His face lit up as though I had just offered him a pot of gold and a Playboy Bunny with no gag reflex. And so he followed me home, past downtown, past the Jungle and Culver City, until we reached Cielo, my condo development just a stone's throw from the Pacific Ocean.

Three years ago, Greg and I had purchased a million-dollar three-bedroom, trilevel condominium right in the middle of this urban heaven. On my salary, a million dollars was the same as a trillion dollars, but Greg had it like that: a six-figure salary, royalties from his graphic novels, no kids or ex-wives to pay. And he said that we would save in the long run since he worked only three blocks away. He claimed that a million dollars was a steal—this unit was detached, and at 3,200 square feet was larger than the average house. We had the Ballona Wetlands and the Pacific Ocean, a coffee shop, a dry cleaner, a sushi joint, and a market all around the corner. “And when the revolution begins,” he had said, “you won't have to leave the block for milk and
uramaki
. Cielo truly is paradise.”

It took an eleven-year-old girl dying after storing her mother's crystal meth in her vagina to make me sign the title. After catching that case, I had needed a retreat from evil, a Shangri-la far from nuts who lit loved ones on fire and drowned their babies in toilets.

Now, I pulled into my driveway at forty-five minutes past four in the morning. The sun's arrival was just an hour or so away, and the sky was still wet with marine layer. Light shone from a few windows but no televisions had started their whisperings of morning news and cartoons.

Colin, idling at the open garage door with a knapsack of fresh clothes, stretched and groaned as his muscles flexed. He closed his eyes and took a deep breath like a man who had been stuck all day in a musty elevator. “There's no circulation in Glendale,” he said.

“I know: we stole the air when we stole the water.” I pointed to his cowboy boots. “You gotta leave those shit-kickers out here. A happy home is one that does not smell of other people's death.” Then, I slipped off my own shoes and carried them inside the house.

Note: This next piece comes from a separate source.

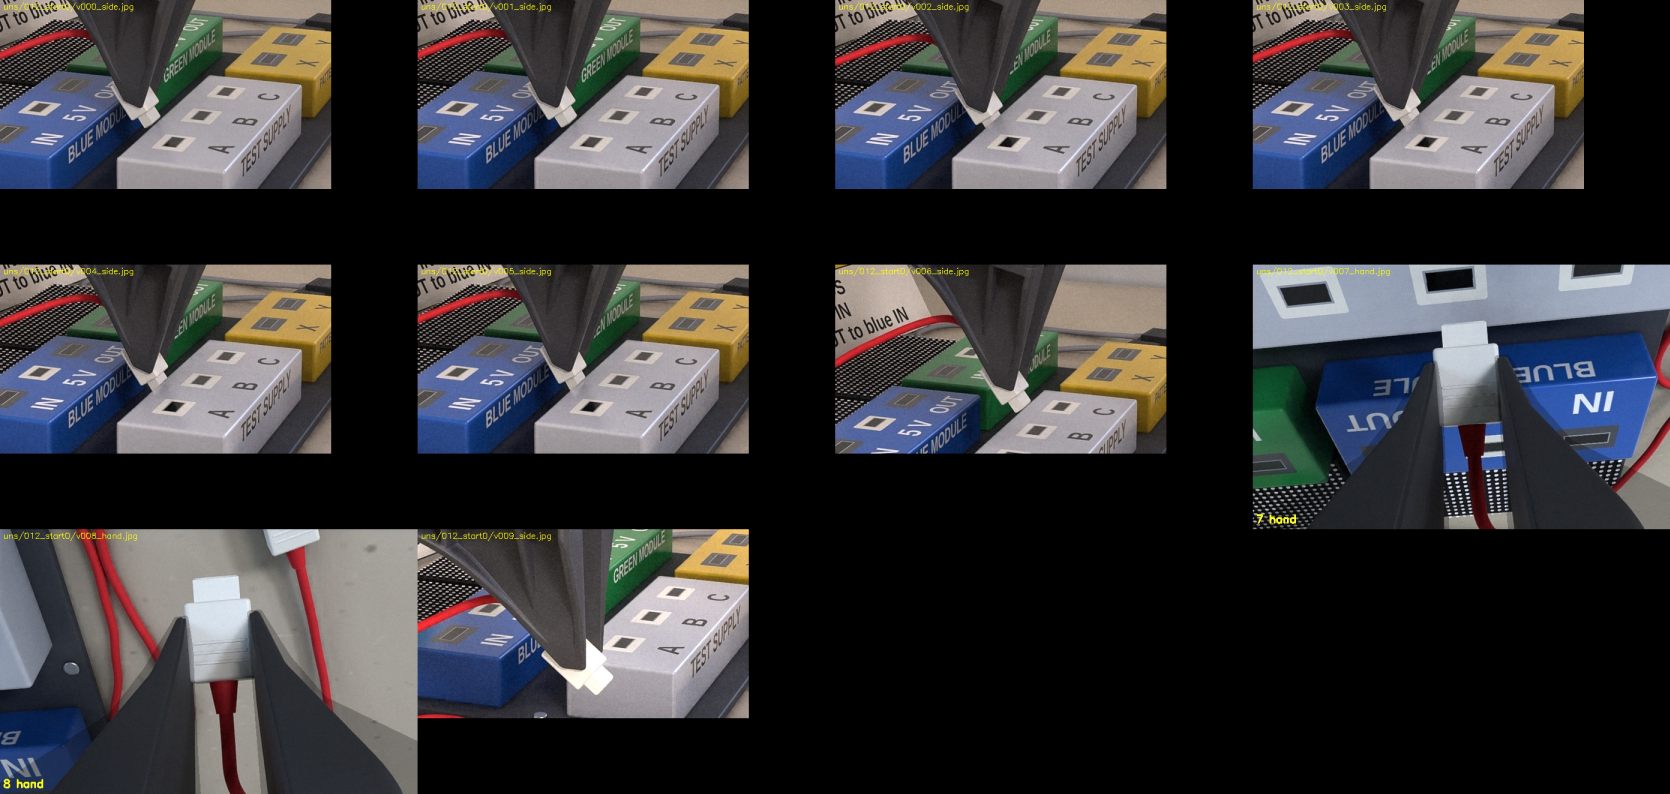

Greg's original artwork from his graphic novels and video games lined the walls. By the time Colin had wandered from the garage and through the game room, he had said “Wow” and “Hey, I played that game” about a hundred times. By the time we reached the guest room, he was in wide-eyed fanboy mode. “He illustrated all this?” he asked.

I nodded, annoyed with the cloaked goblins, big-titted Nazi huntresses, and zombie marines. I wanted Regular People's Art—fake Picassos sold at Ikea or real art found at those convention center shows, the ones where everybody's uncle had a booth and every painting looked Motel 6 ready. Alas, Greg's ego had hoarded all the wall space. Eleven years ago, when we had first met, I had found his creative confidence hella sexy.
Eleven years ago.

“You should introduce me to your husband,” Colin declared.

“Why?”

He shrugged and blushed and studied the charcoal sketch of a sexy she-elf. “I'm a cop—I could give him tips for making those games of his more realistic.”

I stared at him—not only was I a cop, I was also married to the man. If he confabbed with
anybody
, it would be (and had been) me.

“I wanna do that consulting thing, you know?” Colin continued. “A lot of these games are all hat and no cattle, know what I mean? I wanna be the detective that Hollywood turns to. Makin' shit they come up with more real.”

I sighed, then pointed to my left. “There's the bathroom. Towels are in the cabinet. If you need me, I'll be upstairs.”

“So is that a no, you won't introduce me?”

“It's a ‘there's the bathroom and towels are in the cabinet.'”

“Later then?”

As I turned to leave, Colin said, “Hey, Lou?” He was doing that squinty-eye-lip-bite thing that was supposed to get me all loose-limbed and fuck-friendly.

And with my shoes off like that, it was kind of working. “Yeah?”

“Thanks for not sending me over the hill.”

I waited for more, but that was it. “Sure. No problem.”

I left Colin to do his business and drifted to the kitchen to check voice mail: Mom (
Do I need to send out a search party for you?
), Syeeda (
Guess what I'm working on?
), and an automatic reminder from Arrowhead to leave my empty water bottles on the porch. No message from Greg, and it was now dinnertime in Japan. He couldn't have called before heading out for
teppanyaki
? What the hell was he doing?

You mean,
who
the hell is he doing?

Stop.

Where is he, then?

Working. In a meeting. Hasn't had the chance to call, is all.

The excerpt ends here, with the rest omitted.